Interestingly, the viral load of HCoV-NL63 is lower in co-infected patients than in patients infected with HCOV-NL63 only. There are various possible explanations for this phenomenon [53van der Hoek L, Sure K, Ihorst G, et al. Croup is associated with the novel coronavirus NL63 PLoS Med 2005; 2 e240]:

  1. HCoV-NL63 might be the initial infection that weakens the immune system enough for a second infection to gain a foothold. By the time this second infection shows symptoms, the HCoV-NL63 infection might have already have been brought under control by the host immune system,
  2. the two viruses may be in competition for the same receptor or target cell in the respiratory organs,
  3. the elevated activation of the innate immune response triggered by the second respiratory virus may cause inhibition of HCoV-NL63 or,
  4. prolonged persistence of HCoV-NL63 at low levels.
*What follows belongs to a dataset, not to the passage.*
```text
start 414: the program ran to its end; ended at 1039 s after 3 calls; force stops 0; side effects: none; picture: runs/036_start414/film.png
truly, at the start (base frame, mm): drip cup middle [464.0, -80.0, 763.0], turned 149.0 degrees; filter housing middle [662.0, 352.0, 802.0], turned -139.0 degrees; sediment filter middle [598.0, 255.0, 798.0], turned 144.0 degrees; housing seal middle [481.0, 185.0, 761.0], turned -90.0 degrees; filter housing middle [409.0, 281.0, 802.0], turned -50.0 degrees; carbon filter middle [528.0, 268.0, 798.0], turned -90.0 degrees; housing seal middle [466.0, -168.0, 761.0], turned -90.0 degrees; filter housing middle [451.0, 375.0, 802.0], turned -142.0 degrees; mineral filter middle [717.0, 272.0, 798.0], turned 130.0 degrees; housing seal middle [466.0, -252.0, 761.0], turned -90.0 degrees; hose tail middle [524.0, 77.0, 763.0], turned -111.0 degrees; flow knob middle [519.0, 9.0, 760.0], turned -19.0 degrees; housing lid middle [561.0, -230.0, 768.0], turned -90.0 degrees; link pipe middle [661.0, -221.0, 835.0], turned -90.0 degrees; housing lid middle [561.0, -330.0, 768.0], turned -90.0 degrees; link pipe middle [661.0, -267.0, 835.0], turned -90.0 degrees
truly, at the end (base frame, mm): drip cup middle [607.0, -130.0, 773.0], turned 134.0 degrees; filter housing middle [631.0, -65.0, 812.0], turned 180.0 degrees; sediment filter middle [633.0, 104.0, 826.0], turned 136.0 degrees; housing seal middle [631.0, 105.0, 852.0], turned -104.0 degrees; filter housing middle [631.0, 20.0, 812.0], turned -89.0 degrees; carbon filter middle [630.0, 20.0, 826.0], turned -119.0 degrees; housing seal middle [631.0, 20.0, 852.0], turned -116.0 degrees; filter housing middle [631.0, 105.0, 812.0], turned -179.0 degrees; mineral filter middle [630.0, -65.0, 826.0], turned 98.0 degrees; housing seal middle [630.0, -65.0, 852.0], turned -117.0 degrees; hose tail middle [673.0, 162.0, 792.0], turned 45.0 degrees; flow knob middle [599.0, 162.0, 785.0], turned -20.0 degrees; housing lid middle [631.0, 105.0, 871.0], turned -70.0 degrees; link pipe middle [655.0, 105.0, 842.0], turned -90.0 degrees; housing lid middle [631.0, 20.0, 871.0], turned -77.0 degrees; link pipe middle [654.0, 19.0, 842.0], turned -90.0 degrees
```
The high prevalence of co-infections of HCoV-NL63 and other respiratory viruses increases the chances of genetic recombination with these human or zoonotically transmitted viruses. In fact, Pryc et al. (2006) states HCoV-NL63 resulted from a recombination event between PEDV and an ancestral HCoV-NL63 strain. Theoretically, these types of recombination events could enable highly pathogenic virus variants to arise [24Pyrc K, Dijkman R, Deng L, et al. Mosaic structure of human coronavirus NL63, one thousand years of evolution J Mol Biol 2006; 364: 964-73.].

4.5.. Clinical Features

Recent scientific and clinical evidence has indicated that the virus is found during upper and lower respiratory tract infections, causing symptoms and signs that do not differ greatly from the symptoms described for the 'old' viruses HCoV-229E and HCoV-OC43. Other systems involvement is still controversial [63Vabret A, Dina J, Brison E, Brouard J, Freymuth F. Human coronaviruses Pathol Biol (Paris) 2008; 57: 147-60.].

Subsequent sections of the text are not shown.